Most teachers invite, embrace, and truly appreciate their roles as teachers. Teachers are held to a higher standard as they have come to represent an ideal of a contributing member of a community and a life of service. Most teachers are comfortable in their classrooms and spending time with their students and do not resent the pay scale or the hours; they recognize the importance and the real impact of the job. Effective teachers are able to forgo some of their personal needs and focus their attention on their students.
I am the center of attention (after the computers) in my classroom. Six times a day the room fills up with expectant young minds hungry for the knowledge that I am serving. Young people are wonderful sponges who love to soak up all manner of interesting and relevant facts, methods, procedures, tips, tricks, and even personal stories that they can recognize as useful in their lives. The majority of students adore the majority of their teachers and often enter their classrooms with a kind greeting and polite smile. The teacher-student correlation is a beautiful thing.
However, teachers work alone in a vacuum devoid of adult interaction through the majority of their days. Unless a teacher is team-teaching, or working in close proximity to a classroom of another teacher where there is common area or easy access, a teacher may not see another adult for many hours, or if by choice, the entire day. Not good. Just as children of all age groups need to spend time with their peers at school, so too do adult teachers need to spend time with their colleagues during the school day. Successful teachers require the daily encouragement of other successful teachers to continue to be, well, successful.
Unfortunately, opportunities for teachers to spend time collectively during the school day are usually not incorporated into the bell schedule. There are some exceptions, and schools who make the effort to give teachers time to work, share, commiserate, and even laugh together reap huge rewards for their students. But in schools that deny teachers the time to come together regularly whether it be in pairs, small groups, of as a whole staff, many teachers retreat into their classrooms, shut the door, and just teach. While an understandable reaction, this is not the best way for teachers to grow in teaching.
We teachers love to teach. So no mater what the intended focus of the teacher time the conversation will always come back to teaching. It’s who we are. Don’t think so? Then why are you spending time reading this? Are you lonely to connect with other like-minded souls? What’s cool about all of this web-based social networking stuff, is that there are exciting new ways of connecting with a broad spectrum of other people just like you regardless of location. It may surprise you that very few of my colleagues that I currently teach with know that I write these essays, and none of them follow my blogging.

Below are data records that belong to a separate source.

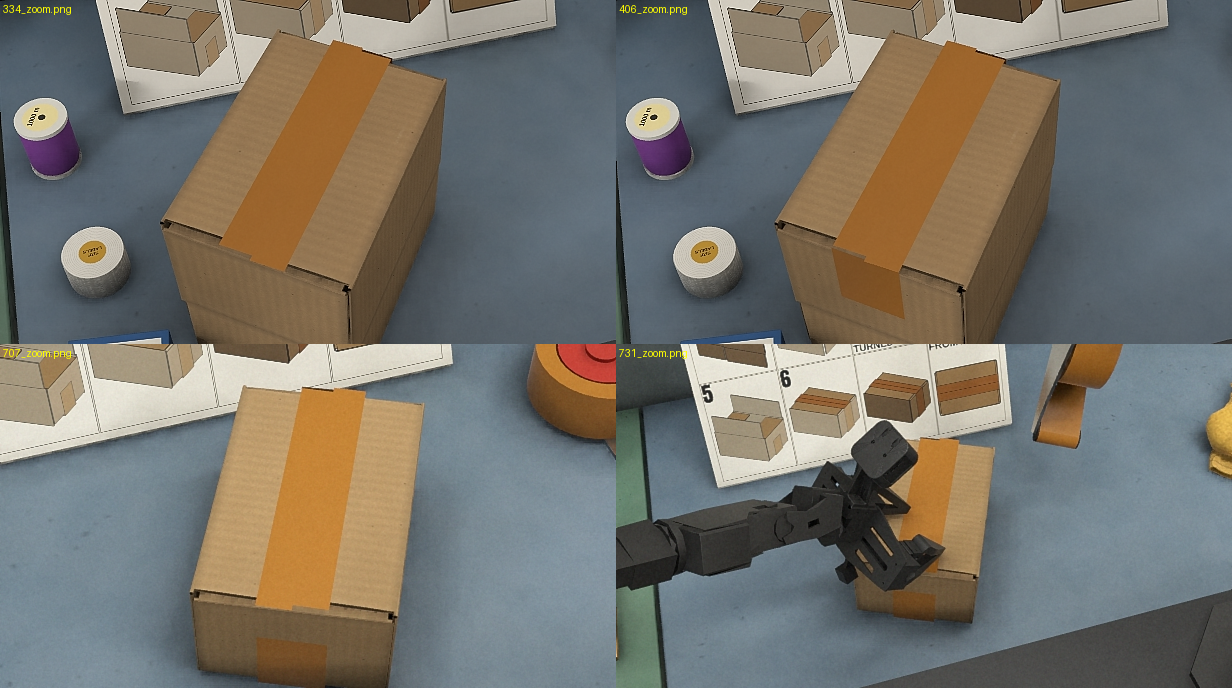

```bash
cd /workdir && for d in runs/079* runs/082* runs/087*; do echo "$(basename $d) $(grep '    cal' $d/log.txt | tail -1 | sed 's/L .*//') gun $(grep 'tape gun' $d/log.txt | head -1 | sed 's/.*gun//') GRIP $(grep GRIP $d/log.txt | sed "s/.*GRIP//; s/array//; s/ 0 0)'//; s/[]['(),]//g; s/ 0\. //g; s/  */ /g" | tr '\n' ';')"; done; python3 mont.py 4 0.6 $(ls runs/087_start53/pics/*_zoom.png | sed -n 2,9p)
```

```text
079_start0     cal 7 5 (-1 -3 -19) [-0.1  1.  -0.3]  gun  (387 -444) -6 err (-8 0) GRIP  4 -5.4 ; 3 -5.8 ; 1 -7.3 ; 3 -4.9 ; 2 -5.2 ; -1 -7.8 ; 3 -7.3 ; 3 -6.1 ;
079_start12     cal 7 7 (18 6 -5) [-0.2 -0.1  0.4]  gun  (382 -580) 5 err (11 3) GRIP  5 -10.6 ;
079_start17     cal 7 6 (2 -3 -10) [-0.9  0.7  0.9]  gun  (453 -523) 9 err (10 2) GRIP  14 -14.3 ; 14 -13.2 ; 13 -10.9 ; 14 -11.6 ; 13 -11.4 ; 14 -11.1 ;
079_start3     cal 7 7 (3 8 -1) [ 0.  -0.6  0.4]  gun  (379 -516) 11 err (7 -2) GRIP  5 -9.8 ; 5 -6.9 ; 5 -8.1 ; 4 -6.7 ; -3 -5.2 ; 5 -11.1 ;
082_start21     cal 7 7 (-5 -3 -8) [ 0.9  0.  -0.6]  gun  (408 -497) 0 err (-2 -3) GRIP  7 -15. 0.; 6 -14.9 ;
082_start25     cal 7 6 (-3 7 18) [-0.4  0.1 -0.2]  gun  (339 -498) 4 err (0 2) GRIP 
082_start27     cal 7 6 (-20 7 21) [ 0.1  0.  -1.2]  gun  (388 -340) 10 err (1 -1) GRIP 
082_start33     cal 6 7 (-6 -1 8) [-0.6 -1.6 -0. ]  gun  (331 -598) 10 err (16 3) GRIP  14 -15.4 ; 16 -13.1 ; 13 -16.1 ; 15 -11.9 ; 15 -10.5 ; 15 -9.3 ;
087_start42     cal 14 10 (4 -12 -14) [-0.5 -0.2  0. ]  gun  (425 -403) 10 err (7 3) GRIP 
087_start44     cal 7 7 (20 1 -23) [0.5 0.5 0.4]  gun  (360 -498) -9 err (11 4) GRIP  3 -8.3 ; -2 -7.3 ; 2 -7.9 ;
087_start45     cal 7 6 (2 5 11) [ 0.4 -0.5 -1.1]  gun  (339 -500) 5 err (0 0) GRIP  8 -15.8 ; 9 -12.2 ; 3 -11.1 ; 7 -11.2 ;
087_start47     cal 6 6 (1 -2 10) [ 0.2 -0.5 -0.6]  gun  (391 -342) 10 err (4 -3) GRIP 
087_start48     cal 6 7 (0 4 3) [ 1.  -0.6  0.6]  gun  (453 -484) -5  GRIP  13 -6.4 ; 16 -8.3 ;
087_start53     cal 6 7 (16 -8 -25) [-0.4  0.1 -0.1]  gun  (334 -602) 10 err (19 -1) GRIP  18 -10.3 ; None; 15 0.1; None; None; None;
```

I recently came to the realization that while I may be well known in my small corner of the world, very few people actually know me. Even though I write incessantly, participate in many social arenas, and have many friends, very few of those relationships dive deeper than the surface. Maybe this is true for everyone, or maybe its just me. Perhaps I block those deeper relationship opportunities (but enough psychoanalysis). Sometimes when I am teaching a group of students, and things are going well, I think in my mind that it doesn’t matter that it’s ME who is their teacher, but simply that SOMEBODY is teaching them. Those are red flag moments when I need to pull aside a colleague and friend to check with them and to make sure that my efforts in the classroom are not in vain.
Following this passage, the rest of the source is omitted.